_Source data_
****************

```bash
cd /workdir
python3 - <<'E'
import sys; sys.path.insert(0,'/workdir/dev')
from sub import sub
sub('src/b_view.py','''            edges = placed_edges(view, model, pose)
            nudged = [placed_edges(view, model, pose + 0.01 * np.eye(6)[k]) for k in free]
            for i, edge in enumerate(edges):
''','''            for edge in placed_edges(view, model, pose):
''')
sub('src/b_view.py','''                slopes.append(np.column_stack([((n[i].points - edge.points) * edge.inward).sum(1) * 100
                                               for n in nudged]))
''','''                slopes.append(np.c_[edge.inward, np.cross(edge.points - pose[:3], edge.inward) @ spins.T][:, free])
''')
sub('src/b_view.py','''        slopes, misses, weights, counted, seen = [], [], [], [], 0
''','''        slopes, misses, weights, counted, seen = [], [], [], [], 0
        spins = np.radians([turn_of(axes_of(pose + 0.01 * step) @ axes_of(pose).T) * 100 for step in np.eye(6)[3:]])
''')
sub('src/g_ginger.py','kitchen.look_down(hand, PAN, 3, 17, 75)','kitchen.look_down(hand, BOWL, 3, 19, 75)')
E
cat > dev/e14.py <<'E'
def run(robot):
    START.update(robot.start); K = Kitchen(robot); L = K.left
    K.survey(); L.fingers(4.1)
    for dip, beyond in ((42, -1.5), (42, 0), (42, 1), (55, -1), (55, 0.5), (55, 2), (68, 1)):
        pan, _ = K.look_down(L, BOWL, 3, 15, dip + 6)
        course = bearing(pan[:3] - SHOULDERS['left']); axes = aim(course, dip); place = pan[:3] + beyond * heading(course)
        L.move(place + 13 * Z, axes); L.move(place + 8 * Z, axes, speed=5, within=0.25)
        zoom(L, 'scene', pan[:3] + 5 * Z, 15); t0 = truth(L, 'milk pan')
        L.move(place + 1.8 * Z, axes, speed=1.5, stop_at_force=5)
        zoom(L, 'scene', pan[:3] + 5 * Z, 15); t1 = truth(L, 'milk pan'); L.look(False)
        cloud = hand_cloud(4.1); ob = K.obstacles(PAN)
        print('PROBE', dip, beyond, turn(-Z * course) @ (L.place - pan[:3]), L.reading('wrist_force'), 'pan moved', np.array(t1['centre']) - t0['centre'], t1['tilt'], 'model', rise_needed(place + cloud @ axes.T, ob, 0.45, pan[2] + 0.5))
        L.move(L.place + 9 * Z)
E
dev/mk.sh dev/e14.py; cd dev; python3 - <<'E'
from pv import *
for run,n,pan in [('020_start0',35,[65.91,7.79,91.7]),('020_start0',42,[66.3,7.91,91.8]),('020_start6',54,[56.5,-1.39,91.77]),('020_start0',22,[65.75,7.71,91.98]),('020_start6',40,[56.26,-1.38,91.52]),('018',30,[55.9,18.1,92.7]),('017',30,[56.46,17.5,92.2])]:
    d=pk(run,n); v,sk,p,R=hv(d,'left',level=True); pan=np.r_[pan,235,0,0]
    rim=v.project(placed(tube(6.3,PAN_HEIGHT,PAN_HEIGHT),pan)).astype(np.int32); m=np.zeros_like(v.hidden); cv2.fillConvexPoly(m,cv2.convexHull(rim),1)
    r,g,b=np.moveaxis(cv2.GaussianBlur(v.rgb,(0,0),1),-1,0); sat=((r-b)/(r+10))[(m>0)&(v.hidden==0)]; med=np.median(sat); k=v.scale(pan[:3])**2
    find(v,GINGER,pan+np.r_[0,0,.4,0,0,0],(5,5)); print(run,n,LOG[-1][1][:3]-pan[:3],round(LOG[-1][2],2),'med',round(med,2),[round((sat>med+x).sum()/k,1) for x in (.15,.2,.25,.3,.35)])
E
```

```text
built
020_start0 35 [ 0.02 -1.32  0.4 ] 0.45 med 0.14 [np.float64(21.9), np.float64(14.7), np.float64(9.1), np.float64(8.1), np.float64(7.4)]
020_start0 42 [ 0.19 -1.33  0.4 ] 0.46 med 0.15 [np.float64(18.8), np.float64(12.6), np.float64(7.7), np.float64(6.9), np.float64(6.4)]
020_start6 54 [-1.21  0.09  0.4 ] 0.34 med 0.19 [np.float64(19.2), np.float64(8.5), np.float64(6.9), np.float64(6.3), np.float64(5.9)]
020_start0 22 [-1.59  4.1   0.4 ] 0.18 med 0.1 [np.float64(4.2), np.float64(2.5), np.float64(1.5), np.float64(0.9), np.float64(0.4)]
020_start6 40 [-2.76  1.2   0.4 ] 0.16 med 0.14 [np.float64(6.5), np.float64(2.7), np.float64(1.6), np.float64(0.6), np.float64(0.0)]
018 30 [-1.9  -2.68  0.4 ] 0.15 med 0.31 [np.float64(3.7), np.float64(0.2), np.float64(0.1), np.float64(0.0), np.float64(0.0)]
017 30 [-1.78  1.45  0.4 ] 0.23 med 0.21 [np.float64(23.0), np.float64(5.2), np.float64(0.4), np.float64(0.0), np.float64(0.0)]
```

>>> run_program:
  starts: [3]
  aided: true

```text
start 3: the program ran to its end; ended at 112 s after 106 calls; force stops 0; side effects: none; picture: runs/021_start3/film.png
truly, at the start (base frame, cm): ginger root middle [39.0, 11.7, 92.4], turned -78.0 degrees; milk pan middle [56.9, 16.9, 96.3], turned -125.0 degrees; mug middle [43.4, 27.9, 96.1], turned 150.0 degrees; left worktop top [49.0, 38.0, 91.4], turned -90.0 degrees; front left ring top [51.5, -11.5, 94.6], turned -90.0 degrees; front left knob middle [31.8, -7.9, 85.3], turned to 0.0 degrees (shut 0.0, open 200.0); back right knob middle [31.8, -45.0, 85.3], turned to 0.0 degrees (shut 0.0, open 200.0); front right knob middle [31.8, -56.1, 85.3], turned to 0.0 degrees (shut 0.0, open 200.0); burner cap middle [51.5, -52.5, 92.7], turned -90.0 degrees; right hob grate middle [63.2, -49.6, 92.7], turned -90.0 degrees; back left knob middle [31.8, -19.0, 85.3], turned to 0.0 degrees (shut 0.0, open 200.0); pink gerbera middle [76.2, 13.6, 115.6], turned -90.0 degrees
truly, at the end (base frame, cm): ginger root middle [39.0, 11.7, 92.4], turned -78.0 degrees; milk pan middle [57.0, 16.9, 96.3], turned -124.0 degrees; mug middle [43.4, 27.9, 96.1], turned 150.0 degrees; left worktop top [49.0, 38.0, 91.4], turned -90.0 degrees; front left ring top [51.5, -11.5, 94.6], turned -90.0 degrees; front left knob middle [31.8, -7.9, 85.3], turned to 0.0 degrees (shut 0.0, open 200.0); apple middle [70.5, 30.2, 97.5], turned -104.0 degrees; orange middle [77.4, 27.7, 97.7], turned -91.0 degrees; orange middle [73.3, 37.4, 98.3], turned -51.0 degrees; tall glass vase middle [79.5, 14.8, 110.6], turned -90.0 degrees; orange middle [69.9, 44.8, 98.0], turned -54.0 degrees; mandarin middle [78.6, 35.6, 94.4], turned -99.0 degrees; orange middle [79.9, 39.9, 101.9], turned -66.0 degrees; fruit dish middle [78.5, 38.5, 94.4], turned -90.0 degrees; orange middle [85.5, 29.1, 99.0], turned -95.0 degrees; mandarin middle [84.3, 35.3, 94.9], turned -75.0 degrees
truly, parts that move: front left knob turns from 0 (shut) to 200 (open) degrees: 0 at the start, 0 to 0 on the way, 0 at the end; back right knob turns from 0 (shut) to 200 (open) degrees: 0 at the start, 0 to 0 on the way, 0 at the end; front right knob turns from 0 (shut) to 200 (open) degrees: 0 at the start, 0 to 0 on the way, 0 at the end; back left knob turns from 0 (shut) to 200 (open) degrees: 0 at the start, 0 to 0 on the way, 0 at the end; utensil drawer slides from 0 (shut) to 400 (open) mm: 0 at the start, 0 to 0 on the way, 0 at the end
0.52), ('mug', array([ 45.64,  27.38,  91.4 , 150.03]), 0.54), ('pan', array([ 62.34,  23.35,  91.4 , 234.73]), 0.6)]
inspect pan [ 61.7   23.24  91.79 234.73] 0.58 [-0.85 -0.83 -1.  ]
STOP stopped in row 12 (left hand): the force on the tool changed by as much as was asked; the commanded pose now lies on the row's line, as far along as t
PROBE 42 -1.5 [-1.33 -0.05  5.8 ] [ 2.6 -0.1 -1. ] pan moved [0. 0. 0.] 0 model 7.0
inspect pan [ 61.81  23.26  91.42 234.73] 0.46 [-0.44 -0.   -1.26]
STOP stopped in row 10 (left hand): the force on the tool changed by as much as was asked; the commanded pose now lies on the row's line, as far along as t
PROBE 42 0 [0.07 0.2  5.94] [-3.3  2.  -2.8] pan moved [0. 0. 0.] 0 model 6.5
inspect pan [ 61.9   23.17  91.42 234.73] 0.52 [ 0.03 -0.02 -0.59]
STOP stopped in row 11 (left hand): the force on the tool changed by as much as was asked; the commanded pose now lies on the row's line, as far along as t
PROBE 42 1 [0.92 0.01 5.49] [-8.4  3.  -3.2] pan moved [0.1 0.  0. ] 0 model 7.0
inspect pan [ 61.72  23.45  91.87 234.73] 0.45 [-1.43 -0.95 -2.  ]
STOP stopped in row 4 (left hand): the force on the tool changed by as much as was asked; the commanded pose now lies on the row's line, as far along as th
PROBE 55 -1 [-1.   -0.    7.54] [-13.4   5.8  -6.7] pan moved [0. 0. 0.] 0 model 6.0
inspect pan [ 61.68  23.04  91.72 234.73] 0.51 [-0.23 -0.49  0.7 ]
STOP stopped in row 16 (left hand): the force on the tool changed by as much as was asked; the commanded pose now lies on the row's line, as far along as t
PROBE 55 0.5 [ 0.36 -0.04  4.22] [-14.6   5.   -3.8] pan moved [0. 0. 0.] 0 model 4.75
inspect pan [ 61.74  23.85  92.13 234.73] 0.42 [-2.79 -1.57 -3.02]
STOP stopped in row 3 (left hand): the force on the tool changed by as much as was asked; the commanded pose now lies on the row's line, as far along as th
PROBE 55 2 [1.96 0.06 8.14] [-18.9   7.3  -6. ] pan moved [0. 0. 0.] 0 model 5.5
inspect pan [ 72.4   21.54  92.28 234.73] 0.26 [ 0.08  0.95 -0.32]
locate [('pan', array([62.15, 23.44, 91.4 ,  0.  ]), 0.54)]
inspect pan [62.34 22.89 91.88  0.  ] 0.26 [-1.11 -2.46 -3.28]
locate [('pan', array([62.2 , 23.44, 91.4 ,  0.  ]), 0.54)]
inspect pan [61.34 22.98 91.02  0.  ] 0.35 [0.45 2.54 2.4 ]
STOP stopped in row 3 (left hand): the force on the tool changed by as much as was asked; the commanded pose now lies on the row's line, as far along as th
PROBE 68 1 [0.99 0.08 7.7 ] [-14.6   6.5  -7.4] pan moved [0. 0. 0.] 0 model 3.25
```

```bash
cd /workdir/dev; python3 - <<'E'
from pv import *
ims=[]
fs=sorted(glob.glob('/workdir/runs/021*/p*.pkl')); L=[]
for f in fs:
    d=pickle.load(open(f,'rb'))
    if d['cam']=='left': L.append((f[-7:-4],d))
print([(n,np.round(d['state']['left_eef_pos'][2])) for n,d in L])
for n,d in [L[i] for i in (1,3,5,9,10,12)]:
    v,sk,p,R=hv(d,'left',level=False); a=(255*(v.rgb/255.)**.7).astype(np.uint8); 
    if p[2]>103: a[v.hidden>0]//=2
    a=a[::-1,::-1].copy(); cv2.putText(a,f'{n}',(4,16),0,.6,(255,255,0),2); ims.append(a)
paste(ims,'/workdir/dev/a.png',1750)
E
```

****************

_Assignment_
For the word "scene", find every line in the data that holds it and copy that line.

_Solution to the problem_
        zoom(L, 'scene', pan[:3] + 5 * Z, 15); t0 = truth(L, 'milk pan')
        zoom(L, 'scene', pan[:3] + 5 * Z, 15); t1 = truth(L, 'milk pan'); L.look(False)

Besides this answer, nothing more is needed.